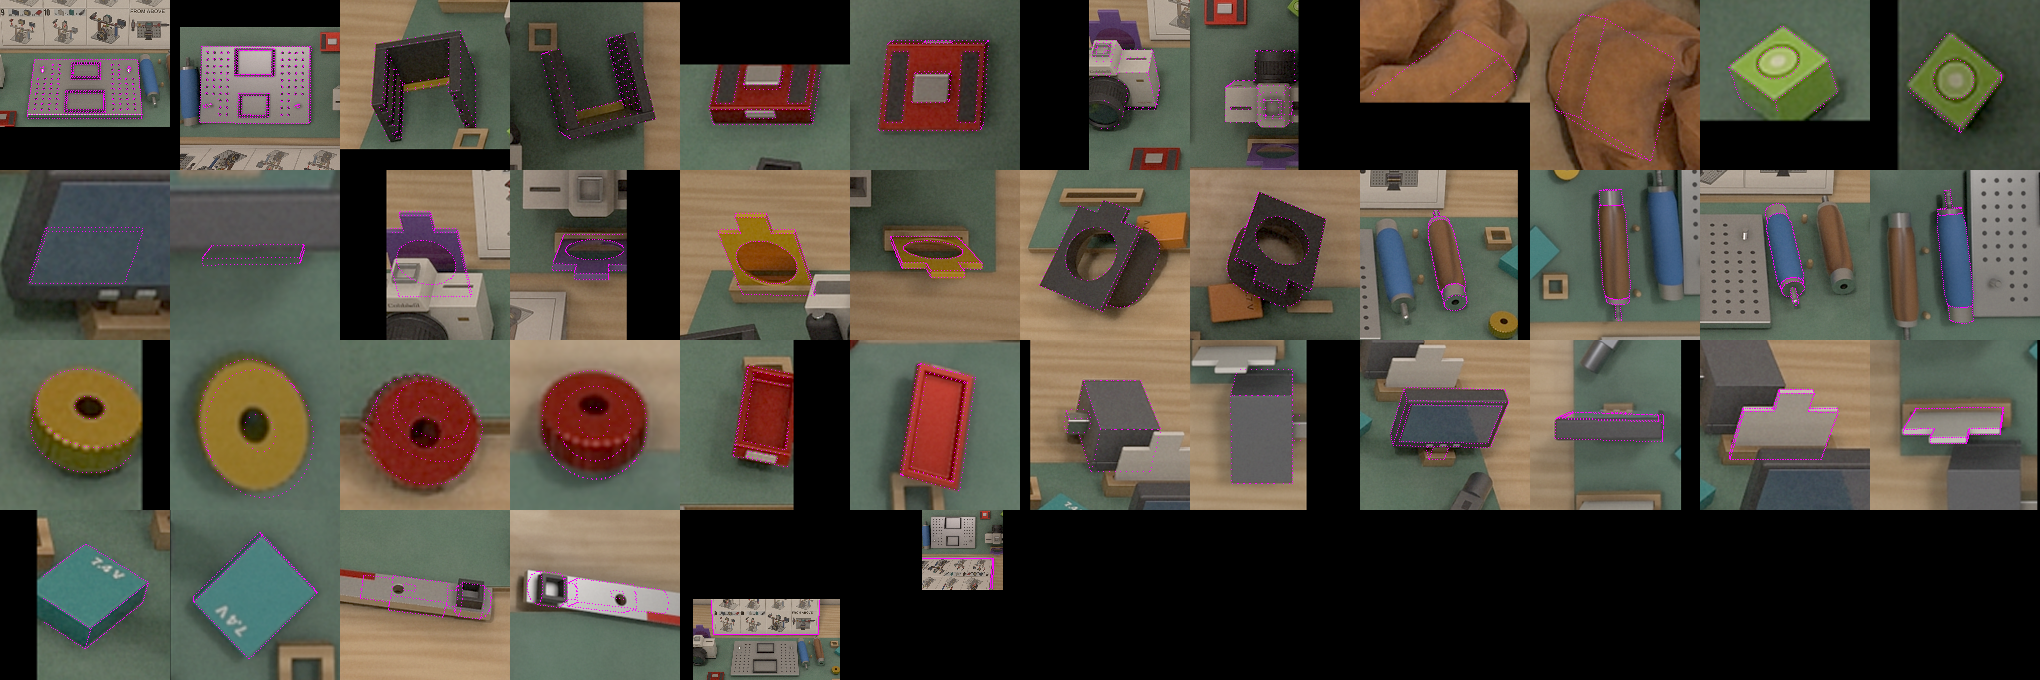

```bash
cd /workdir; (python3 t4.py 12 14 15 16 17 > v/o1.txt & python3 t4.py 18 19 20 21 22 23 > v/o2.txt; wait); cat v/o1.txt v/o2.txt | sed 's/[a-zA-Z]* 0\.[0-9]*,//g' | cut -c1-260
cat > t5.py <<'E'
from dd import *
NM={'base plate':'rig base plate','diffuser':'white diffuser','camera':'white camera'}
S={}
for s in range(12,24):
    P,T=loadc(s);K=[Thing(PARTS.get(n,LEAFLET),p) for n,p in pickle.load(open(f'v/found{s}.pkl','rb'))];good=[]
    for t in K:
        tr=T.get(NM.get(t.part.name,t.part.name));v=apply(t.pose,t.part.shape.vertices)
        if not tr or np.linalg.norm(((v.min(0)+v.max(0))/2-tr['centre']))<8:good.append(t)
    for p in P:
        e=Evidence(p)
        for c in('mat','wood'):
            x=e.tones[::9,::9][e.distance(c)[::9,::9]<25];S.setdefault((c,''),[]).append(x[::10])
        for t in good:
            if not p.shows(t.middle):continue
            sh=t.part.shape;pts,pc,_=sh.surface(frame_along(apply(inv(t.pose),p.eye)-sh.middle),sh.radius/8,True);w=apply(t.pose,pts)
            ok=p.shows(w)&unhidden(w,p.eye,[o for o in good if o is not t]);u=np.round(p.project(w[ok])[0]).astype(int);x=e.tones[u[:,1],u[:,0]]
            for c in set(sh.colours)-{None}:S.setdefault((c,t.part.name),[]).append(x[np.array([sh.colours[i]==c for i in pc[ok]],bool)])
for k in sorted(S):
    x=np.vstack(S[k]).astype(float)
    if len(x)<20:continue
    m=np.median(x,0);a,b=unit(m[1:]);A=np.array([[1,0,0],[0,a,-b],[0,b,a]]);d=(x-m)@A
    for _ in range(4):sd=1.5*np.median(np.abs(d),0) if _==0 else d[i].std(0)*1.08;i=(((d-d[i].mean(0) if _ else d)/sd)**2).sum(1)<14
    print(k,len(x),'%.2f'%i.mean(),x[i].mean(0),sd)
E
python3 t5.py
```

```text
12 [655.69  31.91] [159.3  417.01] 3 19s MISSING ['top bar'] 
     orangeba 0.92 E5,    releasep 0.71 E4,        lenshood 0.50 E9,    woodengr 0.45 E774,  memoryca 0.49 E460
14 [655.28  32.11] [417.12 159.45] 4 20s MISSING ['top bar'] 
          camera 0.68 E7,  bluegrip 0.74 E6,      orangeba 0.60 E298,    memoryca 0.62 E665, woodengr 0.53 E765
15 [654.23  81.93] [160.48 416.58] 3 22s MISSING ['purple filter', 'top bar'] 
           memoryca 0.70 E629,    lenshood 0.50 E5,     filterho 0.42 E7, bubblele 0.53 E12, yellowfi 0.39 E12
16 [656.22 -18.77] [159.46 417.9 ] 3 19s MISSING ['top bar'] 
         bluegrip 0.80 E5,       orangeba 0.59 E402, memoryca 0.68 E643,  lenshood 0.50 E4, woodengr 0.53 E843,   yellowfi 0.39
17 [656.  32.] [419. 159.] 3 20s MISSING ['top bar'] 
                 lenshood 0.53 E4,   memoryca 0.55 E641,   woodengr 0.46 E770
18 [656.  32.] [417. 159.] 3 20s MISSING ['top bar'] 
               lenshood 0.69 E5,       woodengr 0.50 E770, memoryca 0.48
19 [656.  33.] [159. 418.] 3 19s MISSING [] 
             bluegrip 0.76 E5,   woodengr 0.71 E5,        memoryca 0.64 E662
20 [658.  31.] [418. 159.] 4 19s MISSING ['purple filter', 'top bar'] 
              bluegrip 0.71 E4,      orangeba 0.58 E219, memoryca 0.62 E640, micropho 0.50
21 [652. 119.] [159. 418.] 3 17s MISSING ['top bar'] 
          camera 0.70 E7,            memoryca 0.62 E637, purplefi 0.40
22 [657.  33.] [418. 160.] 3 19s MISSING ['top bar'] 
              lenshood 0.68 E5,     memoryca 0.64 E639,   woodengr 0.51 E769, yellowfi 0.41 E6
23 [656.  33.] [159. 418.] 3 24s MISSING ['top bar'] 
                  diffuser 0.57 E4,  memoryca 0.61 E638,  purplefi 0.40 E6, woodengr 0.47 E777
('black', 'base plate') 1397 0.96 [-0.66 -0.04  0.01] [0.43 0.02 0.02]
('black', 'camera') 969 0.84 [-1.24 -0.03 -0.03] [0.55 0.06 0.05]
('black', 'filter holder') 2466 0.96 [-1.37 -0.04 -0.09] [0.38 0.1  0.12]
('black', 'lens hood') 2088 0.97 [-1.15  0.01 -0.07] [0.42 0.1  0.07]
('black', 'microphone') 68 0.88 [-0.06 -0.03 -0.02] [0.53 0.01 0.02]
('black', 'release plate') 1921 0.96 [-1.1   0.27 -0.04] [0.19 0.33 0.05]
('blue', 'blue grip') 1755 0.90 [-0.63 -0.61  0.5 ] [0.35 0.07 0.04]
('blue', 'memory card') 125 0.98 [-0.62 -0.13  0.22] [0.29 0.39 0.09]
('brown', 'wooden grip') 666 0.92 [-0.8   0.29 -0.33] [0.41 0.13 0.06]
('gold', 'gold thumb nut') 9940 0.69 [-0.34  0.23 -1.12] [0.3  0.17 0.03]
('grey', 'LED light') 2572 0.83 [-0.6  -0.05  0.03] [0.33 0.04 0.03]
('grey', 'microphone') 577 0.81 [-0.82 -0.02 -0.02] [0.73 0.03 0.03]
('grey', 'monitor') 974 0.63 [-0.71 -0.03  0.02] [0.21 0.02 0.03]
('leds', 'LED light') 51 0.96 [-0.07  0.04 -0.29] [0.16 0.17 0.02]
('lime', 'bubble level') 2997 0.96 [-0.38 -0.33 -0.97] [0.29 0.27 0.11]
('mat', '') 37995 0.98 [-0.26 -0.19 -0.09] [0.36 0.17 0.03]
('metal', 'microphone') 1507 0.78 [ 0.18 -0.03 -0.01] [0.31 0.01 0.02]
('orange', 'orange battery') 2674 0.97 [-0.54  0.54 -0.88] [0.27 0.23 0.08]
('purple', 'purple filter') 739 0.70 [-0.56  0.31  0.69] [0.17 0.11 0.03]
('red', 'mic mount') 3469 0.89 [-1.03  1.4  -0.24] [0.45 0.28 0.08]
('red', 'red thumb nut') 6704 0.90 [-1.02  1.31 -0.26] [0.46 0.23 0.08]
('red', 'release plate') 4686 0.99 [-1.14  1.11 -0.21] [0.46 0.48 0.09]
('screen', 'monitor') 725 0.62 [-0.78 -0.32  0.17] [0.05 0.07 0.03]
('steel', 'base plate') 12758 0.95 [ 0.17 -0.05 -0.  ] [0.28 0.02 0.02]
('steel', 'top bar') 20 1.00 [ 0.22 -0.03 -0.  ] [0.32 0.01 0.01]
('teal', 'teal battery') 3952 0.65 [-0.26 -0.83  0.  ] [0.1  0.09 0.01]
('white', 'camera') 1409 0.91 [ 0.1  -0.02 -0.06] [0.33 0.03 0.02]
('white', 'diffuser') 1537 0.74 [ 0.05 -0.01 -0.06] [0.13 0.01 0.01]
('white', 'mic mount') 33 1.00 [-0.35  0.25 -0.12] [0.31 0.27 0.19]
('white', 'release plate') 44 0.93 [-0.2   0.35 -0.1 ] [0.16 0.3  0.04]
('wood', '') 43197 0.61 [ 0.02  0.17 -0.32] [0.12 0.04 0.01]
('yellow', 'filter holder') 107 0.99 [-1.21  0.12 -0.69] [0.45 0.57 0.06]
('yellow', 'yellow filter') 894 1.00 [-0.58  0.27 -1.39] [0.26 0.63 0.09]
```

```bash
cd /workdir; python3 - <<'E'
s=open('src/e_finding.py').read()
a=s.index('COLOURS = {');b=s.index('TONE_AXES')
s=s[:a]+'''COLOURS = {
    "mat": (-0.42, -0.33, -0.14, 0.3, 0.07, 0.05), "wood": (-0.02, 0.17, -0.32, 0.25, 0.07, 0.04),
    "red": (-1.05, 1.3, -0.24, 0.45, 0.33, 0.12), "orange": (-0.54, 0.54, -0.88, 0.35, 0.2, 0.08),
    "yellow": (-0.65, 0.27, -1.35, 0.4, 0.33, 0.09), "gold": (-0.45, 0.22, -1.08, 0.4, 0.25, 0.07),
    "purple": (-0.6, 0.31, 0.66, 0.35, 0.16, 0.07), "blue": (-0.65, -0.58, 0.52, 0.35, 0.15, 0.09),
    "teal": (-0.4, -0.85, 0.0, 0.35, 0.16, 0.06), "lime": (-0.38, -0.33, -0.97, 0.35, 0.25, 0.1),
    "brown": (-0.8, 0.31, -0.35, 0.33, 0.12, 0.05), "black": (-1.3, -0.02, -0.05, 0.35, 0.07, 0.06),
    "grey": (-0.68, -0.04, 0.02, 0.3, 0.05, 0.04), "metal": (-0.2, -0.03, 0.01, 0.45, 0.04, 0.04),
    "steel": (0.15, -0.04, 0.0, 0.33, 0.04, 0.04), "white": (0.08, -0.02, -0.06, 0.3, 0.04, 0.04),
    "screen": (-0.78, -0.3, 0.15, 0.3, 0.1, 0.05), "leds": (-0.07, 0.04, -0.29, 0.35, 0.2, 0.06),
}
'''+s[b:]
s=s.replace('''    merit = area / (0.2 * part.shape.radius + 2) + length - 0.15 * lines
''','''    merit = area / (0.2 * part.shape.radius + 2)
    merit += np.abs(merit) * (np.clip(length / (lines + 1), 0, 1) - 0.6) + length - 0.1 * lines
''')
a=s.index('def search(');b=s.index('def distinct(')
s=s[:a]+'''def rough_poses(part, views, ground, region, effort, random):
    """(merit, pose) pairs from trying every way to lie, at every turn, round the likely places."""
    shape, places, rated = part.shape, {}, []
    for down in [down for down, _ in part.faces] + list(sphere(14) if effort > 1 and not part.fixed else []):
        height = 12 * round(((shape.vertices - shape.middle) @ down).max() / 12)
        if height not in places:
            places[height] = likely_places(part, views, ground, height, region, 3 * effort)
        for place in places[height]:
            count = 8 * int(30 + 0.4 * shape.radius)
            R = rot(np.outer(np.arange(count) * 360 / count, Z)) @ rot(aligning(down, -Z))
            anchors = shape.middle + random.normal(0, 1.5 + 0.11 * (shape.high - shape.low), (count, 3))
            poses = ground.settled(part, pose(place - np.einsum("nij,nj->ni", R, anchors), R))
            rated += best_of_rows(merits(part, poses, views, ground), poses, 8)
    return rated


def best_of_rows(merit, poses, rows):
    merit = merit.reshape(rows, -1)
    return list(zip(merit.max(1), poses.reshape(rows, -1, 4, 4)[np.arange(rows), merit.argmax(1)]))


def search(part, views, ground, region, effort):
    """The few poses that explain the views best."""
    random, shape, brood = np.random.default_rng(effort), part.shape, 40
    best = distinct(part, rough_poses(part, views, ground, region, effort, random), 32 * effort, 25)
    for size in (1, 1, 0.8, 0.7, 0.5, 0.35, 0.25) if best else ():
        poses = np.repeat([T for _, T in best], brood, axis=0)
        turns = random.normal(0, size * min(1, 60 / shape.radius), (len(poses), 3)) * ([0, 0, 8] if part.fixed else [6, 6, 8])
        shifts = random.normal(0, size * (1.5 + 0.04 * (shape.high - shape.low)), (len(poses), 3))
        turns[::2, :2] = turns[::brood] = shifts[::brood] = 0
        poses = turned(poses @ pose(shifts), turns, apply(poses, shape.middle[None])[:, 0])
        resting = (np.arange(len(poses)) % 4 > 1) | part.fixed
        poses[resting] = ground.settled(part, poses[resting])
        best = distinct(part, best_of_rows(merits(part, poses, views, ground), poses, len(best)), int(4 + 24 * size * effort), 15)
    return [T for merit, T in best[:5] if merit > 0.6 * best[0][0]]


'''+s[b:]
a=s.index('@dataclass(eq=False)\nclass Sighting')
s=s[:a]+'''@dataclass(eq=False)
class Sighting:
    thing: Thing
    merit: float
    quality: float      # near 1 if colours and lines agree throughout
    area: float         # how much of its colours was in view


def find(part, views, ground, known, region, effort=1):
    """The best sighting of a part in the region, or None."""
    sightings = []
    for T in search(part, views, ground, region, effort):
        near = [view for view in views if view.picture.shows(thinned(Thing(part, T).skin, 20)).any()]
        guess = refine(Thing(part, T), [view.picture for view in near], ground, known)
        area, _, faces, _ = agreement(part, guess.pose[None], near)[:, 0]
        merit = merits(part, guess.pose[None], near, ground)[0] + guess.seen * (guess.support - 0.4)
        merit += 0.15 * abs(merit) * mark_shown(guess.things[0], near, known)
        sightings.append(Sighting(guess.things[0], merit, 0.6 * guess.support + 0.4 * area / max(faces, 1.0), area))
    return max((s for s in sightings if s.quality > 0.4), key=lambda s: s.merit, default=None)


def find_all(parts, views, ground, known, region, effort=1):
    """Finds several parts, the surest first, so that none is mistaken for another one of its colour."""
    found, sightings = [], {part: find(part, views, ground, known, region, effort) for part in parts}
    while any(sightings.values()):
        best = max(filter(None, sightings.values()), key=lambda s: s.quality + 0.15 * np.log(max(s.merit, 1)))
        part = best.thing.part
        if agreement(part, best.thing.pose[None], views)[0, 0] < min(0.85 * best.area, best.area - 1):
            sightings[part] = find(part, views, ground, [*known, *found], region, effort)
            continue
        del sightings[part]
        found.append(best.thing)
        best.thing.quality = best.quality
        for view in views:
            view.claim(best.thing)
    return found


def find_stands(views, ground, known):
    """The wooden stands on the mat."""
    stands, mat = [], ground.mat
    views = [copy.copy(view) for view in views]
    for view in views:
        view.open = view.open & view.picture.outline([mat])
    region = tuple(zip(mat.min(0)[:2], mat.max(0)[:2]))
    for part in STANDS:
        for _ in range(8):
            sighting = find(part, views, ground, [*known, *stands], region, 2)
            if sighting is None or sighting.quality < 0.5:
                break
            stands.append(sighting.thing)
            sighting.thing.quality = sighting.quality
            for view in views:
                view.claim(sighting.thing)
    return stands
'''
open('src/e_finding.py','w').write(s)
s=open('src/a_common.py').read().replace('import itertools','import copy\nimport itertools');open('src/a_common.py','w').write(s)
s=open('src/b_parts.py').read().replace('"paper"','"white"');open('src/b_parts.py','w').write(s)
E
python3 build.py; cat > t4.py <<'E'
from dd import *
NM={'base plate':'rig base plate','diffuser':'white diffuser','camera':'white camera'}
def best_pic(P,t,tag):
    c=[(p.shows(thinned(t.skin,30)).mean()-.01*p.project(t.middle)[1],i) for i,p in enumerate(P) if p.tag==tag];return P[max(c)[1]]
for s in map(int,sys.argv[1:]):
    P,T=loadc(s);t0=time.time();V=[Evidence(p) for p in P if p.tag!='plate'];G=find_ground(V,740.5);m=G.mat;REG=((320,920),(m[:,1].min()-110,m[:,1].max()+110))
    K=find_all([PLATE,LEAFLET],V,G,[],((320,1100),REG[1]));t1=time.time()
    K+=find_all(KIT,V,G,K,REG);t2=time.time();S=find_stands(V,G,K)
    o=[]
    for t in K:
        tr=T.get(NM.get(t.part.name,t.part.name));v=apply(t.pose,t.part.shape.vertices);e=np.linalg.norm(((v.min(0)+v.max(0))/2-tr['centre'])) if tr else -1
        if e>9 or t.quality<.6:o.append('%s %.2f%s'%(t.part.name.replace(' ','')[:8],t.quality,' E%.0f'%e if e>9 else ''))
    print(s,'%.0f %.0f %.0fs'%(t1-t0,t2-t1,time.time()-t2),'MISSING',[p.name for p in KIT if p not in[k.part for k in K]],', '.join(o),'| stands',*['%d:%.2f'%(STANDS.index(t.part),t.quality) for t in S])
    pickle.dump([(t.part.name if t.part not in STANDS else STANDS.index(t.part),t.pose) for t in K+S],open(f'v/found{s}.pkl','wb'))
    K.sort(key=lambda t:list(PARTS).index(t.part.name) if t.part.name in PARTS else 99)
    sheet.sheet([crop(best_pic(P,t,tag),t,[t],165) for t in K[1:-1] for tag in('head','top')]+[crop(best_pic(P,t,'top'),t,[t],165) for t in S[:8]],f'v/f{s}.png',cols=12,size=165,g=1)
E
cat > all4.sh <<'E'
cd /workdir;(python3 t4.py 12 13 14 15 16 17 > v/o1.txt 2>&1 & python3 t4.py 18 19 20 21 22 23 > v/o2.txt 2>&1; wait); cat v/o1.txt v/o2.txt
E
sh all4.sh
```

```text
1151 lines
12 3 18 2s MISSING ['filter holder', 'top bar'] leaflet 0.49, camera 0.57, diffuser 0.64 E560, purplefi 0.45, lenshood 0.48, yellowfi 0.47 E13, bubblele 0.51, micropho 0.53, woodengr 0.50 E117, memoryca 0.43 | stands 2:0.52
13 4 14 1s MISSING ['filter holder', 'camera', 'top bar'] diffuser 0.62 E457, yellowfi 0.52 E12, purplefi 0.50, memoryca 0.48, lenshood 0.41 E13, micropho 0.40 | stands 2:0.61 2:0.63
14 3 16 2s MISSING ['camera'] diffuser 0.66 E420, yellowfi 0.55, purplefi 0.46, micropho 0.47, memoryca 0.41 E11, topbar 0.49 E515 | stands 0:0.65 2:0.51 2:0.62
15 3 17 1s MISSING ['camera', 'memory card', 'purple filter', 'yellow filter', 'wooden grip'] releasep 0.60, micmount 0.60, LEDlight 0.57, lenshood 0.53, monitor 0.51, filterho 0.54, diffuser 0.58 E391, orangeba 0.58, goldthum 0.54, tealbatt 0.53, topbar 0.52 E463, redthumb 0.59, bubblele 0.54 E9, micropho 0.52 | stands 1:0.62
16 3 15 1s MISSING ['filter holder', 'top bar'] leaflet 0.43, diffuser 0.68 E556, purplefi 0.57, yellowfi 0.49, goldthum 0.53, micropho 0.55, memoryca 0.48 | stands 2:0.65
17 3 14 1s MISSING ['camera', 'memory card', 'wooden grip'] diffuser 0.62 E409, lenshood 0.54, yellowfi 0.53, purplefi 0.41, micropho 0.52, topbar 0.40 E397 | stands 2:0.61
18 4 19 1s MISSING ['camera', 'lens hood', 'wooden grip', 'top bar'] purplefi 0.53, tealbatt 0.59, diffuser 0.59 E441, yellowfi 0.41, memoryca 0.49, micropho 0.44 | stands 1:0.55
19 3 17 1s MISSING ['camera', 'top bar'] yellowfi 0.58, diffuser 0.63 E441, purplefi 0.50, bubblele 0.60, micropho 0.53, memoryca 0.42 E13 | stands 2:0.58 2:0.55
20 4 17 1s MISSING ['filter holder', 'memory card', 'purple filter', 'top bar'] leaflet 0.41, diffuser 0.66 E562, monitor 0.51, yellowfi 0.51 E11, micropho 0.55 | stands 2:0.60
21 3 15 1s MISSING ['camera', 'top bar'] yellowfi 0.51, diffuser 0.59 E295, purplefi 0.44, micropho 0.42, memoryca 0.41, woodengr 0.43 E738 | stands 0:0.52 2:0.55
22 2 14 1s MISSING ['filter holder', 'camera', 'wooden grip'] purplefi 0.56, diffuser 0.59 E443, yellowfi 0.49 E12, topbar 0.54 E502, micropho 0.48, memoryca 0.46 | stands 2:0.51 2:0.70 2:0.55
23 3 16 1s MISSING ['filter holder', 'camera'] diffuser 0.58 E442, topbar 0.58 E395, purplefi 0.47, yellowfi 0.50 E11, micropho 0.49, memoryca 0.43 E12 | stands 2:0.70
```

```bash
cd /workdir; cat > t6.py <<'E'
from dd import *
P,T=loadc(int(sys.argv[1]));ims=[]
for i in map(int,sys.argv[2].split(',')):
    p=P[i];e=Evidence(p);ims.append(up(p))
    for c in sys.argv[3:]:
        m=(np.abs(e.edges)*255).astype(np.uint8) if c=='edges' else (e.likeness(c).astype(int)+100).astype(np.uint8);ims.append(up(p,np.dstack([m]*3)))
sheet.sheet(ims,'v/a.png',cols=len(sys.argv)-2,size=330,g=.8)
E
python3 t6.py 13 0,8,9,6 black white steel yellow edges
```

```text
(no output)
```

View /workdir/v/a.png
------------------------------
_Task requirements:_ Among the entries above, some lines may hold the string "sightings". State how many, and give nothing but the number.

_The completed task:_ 8